Rabbits(7)
She put the journal away and turned to me, her expression grave. “You can’t tell anybody about what’s going to happen tonight.”
“I won’t,” I said.
“I’m serious.” She grabbed my wrist, hard. “You have to promise.”
“I won’t tell anybody.” But Emily’s eyes indicated that she needed more. “I won’t, I promise. I swear.” I held up my pinkie. Emily ignored my pinkie and stared into my eyes for what felt like forever. Then, seemingly satisfied with whatever she’d found there, she double-checked the information in her journal and slid it back into her purse.
Annie popped out the Tori Amos cassette. “What’s the number again?”
“One-oh-seven point three,” Emily answered.
“Got it.” Annie slowly tuned the dial to that number. There was nothing but static. “Are you sure this is it?”
“I hope so.” Emily adjusted the volume on the radio, then turned to the two of us and smiled.
It was beautiful and unnerving.
In my experience, Emily Connors wasn’t the kind of girl who smiled.
“Time?” Emily asked Annie, suddenly all business.
“Six minutes after ten,” Annie replied.
Emily touched my arm and said, “Whatever you do, don’t freak out, okay?”
I did my best to look cool as Emily put the truck into drive and guided us back out onto the old logging road.
We’d been listening to the static from the radio for about a minute or so when Emily nodded to her sister, then pressed the lever that turned off the truck’s headlights.
Black.
We were driving at the same speed, but now I couldn’t see a thing.
We were completely blind.
Static from the radio filled the cab.
“Emily, I don’t think—”
“Sshhh.” Emily grabbed my arm again, hard enough that she actually left four bruises, one from each finger. “Listen.”
I shut up and listened.
“Did you hear a voice?” Emily asked.
Annie shrugged. Clearly, she hadn’t heard anything. Emily looked at me and I just shook my head.
I was trying, but I found it hard to focus due to the constant static and the situation.

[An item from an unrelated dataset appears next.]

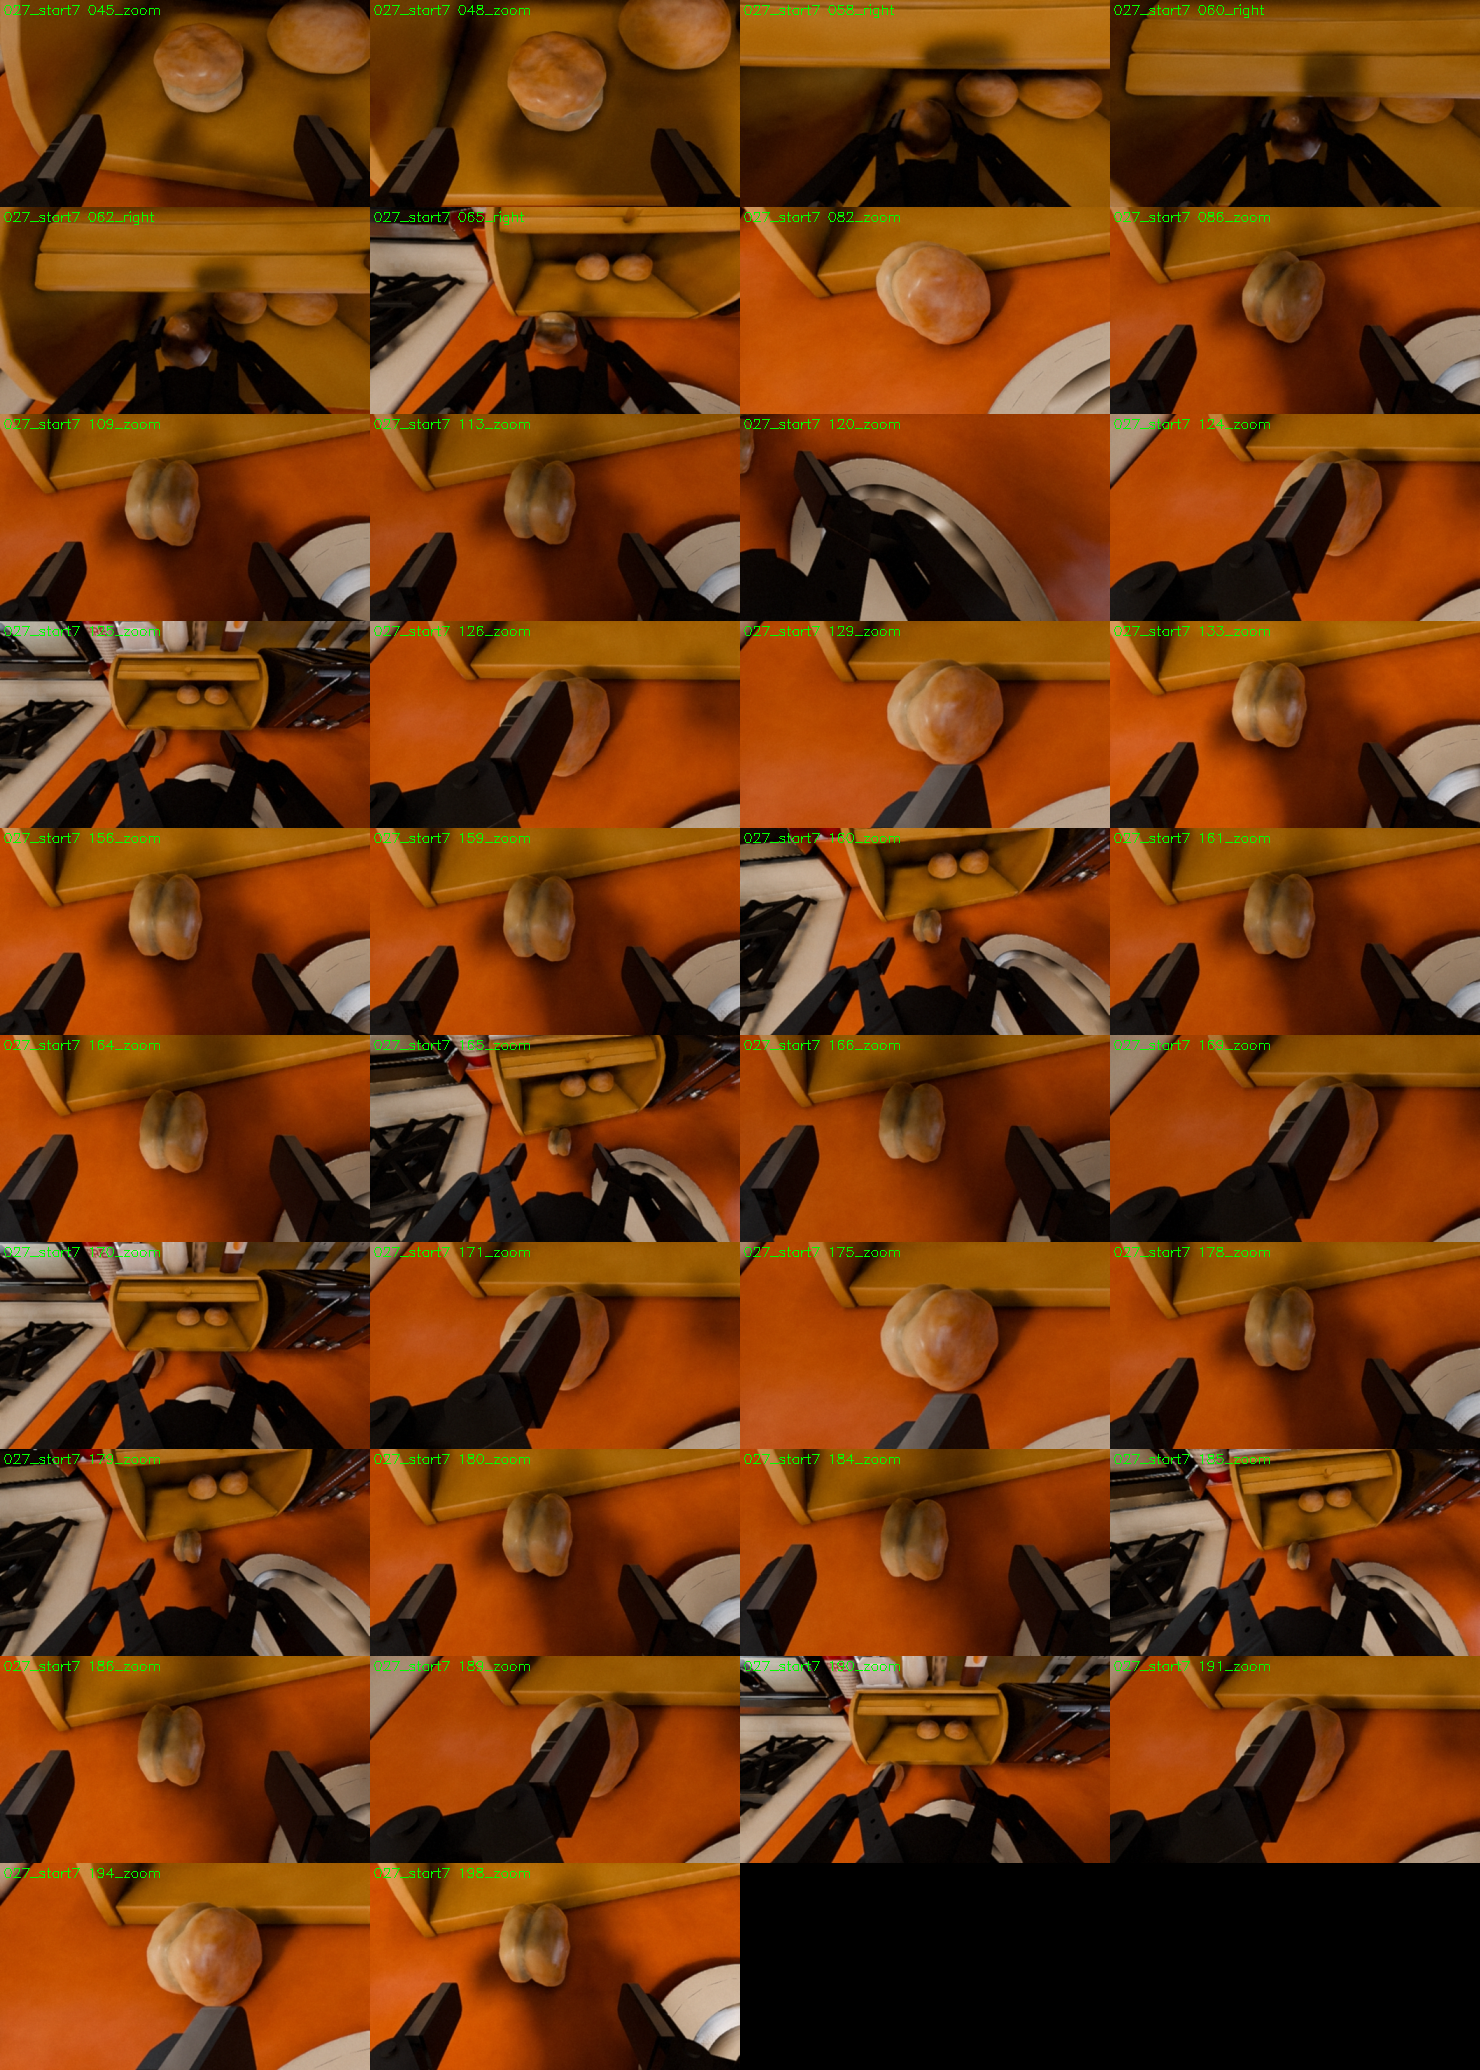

Sitting in a truck with Emily and Annie Connors, speeding along an old logging road in complete and total darkness, wasn’t standard operating procedure for me.
“What was that?” Emily turned up the radio. “Please tell me you heard that.”
“I think so,” I lied.
I still hadn’t heard anything except for a steady stream of noise. My head was aching. The static from the radio tickled my ears and a thick fuzzy hum began vibrating, moving upward from somewhere deep inside my chest. My mouth was suddenly extremely dry.
I’d always attributed that sick feeling to the fact that we were speeding down that country road completely blind, but when I think back to that time now, I’m not sure that was it. Something felt…off in that moment. Different, somehow.
“Maybe we should turn on the lights?” Annie sounded scared.
“We’re fine,” Emily said.
When she’d switched off the headlights, the road was straight as far as the eye could see, but we’d been driving for quite a while since then. I crossed my fingers and hoped that we weren’t about to hit a curve.
“I don’t know, Em…” Annie said.
“Sshhh,” Emily said to her sister. “It says we have to drive in the dark.”
An almost imperceptible amount of moonlight occasionally revealed a bit of the road or the trees. I chose to believe Emily was using that light to keep us safely on the road.
“There.” Emily leaned forward. “Did you hear that?”
I did hear something, almost imperceptible at first, but it was there.
A woman’s voice.
Just as I was about to ask Emily if she’d heard the same thing, a loud buzzing filled the inside of the truck. Emily yanked the lever, the headlights flooded the road ahead of us, Annie screamed, and the world exploded in a brilliant flash of light and glass.
* * *
—
When Emily had turned the headlights back on, they’d cut like two tiny nuclear blasts through the darkness, illuminating a giant bull elk in the middle of the road.
The accident was over before my mind had time to process what was happening.
Emily and I were thrown clear through the windshield, but Annie remained inside the truck.
We were told later that, due to the position of her neck at the time of the accident, Annie had died instantly, and that there was no way she could have suffered.
I had a dislocated shoulder, a serious concussion, and a bunch of cuts and bruises, but I was lucky. Emily’s right leg had been badly injured. She spent almost a year in the hospital, and longer than that in physical therapy.
* * *
—
The last time I saw Emily Connors was a few years after the accident.
My parents and I were driving down to San Francisco to visit some family friends. On our way out of Washington, we pulled over so I could use a gas station restroom. I was walking back to the car when I saw her.
She was sitting in the back seat of the car next to ours. I smiled and waved, but Emily just kept staring straight ahead, looking right through me as if I didn’t exist. I was about to knock on the window to get her attention, but there was something about the way she was staring. I had the very distinct feeling she was someplace else, someplace far away, and that a knock on the window wouldn’t be able to reach her. Before I had a chance to change my mind and knock, the car she was sitting in pulled away and exited onto the freeway.